James Gordon Bennett in Antebellum Period
James Gordon Bennett (1795-1872) was a Scottish-born newspaper publisher and editor whose work in the New York penny press established the foundation for modern journalism.
In May 1835, he launched a new penny paper of four four-column pages called the New York Herald. Though he began with only $500 in capital and based the operation out of a cellar on Wall Street, Bennett's paper quickly rivaled Benjamin Day's Sun and was selling 15,000 copies a day within a year.
Bennett was a tireless self-promoter who employed a number of notorious tactics in order to sell issues. The Herald fixated on the most lurid and scandalous tales of murder and sex that the city had to offer; its coverage of the Helen Jewett murder case in 1836 set the standard for journalistic sensationalism. Bennett became the first editor in the history of American journalism to tour the scene of the crime when he reported on Jewett's dead body, one of many descriptions that took on a quasi-erotic undertone.

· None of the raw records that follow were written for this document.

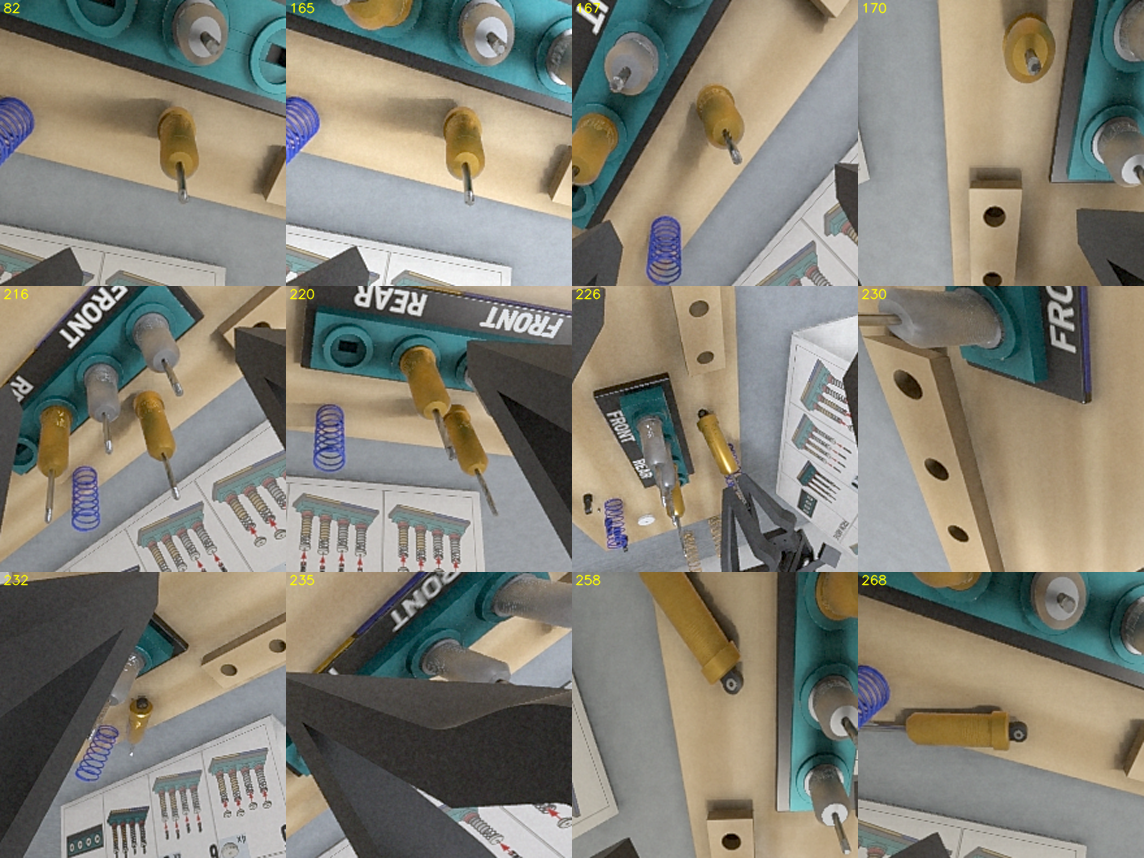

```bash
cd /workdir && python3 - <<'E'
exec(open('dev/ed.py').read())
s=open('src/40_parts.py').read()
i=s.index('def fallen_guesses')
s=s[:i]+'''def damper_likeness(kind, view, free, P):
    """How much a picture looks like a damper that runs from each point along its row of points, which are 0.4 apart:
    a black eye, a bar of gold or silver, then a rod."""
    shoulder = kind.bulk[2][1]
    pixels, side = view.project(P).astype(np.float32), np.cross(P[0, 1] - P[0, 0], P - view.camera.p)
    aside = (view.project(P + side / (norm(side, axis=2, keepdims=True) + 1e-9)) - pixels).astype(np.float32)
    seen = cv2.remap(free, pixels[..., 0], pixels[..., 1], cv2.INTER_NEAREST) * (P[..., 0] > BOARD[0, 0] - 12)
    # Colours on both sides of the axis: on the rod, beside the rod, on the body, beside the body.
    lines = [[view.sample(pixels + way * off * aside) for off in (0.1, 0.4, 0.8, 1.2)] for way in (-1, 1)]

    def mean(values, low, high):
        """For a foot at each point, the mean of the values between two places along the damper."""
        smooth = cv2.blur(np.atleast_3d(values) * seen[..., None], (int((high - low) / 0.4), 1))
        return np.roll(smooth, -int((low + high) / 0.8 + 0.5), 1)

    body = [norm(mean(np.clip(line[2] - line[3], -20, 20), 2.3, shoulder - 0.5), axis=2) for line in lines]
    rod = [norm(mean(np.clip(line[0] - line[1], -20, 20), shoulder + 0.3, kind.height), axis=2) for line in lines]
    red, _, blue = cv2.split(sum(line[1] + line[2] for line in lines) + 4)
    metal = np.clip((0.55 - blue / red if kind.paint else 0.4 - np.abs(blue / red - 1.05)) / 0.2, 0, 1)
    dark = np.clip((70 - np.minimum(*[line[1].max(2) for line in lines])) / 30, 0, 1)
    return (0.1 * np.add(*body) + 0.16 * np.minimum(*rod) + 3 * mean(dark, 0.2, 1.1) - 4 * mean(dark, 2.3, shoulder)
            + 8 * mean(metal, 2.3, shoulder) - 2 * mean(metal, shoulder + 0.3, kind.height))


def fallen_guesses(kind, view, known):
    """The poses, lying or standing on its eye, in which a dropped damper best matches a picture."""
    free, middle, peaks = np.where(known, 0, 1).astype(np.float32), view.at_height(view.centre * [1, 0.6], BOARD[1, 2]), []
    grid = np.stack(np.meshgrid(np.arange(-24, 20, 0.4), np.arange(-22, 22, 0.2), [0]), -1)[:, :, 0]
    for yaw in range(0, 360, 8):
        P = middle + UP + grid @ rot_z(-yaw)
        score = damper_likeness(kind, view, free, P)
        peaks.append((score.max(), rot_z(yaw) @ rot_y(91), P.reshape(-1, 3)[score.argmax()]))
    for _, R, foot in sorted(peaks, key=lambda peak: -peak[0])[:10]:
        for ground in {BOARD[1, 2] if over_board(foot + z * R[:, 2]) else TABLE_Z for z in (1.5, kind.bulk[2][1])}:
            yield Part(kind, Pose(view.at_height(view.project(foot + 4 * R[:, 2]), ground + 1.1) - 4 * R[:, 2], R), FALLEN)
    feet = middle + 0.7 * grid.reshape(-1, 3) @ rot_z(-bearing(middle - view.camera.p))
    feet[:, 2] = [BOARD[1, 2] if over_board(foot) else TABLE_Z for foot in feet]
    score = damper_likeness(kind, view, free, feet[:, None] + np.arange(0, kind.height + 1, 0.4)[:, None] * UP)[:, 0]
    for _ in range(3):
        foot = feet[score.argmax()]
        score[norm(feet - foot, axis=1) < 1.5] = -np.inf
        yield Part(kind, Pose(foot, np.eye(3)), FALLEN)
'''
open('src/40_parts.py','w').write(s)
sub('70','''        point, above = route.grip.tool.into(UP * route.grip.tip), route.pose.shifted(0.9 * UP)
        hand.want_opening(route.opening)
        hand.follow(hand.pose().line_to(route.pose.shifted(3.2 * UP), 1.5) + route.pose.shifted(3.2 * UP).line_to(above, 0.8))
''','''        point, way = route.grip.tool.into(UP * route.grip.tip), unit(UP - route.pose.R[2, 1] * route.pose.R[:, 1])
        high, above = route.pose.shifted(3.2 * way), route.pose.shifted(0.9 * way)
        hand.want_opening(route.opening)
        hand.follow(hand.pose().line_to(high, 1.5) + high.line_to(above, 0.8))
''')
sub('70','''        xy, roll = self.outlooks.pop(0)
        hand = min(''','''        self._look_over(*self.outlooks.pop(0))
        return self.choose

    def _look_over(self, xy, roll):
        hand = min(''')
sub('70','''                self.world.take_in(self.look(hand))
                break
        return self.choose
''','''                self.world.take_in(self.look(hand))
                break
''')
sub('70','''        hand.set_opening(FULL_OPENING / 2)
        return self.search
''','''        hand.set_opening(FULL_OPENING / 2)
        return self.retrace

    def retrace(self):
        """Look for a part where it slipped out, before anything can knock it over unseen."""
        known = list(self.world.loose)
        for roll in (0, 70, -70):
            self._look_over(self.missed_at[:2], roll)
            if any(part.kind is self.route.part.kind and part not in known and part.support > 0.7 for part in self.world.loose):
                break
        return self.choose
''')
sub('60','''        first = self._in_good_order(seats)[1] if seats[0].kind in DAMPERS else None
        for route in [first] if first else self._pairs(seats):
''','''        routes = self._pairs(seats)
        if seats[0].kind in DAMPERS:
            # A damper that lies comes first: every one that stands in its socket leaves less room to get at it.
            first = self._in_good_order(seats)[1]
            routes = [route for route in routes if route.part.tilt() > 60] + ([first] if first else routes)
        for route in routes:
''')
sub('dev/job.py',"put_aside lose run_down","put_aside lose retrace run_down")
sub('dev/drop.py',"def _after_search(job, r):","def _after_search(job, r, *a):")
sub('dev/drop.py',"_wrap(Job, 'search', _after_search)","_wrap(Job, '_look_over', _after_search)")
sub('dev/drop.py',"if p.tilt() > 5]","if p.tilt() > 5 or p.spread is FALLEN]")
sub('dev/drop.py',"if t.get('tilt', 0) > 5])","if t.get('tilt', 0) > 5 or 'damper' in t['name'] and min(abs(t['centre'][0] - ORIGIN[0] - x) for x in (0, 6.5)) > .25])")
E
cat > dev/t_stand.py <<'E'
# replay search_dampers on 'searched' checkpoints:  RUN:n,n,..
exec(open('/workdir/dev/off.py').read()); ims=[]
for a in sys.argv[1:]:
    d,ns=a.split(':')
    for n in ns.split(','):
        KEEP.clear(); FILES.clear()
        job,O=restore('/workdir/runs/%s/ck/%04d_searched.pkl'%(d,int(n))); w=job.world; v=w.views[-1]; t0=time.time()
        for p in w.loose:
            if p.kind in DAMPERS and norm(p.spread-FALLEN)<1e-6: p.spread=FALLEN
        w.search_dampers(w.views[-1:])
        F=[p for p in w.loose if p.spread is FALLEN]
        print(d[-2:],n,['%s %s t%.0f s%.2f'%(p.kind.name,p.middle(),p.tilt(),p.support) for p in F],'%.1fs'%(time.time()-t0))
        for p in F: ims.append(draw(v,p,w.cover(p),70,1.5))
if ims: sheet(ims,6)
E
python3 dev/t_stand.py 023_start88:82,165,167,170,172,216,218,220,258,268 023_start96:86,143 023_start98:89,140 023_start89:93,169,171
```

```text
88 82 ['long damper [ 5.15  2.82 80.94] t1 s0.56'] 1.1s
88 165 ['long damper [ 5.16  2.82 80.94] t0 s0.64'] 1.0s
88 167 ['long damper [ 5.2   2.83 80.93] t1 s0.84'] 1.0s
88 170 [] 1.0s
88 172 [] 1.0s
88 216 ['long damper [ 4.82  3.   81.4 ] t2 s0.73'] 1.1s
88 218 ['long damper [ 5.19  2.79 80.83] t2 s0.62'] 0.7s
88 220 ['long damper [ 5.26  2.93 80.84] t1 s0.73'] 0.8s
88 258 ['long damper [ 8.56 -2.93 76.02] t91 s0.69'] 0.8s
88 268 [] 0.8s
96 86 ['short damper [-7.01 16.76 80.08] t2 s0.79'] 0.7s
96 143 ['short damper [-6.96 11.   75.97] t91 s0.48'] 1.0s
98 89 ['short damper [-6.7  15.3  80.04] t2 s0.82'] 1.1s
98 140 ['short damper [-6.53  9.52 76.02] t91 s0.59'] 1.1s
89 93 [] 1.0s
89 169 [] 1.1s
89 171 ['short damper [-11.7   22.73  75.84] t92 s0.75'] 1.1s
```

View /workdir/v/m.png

Bennett also headed a citizens' Committee of Safety after the public demanded action from the police to solve the murder of Mary Rogers, while profiting from reporting on these violent crimes. He broke with contemporary tradition and criticized both political parties in his editorials, rather than siding consistently with one or the other. Given the newspaper's location in Manhattan, it seemed only natural that Bennett would include news on the financial market, which was in itself an innovation. He also employed the first-ever European correspondents.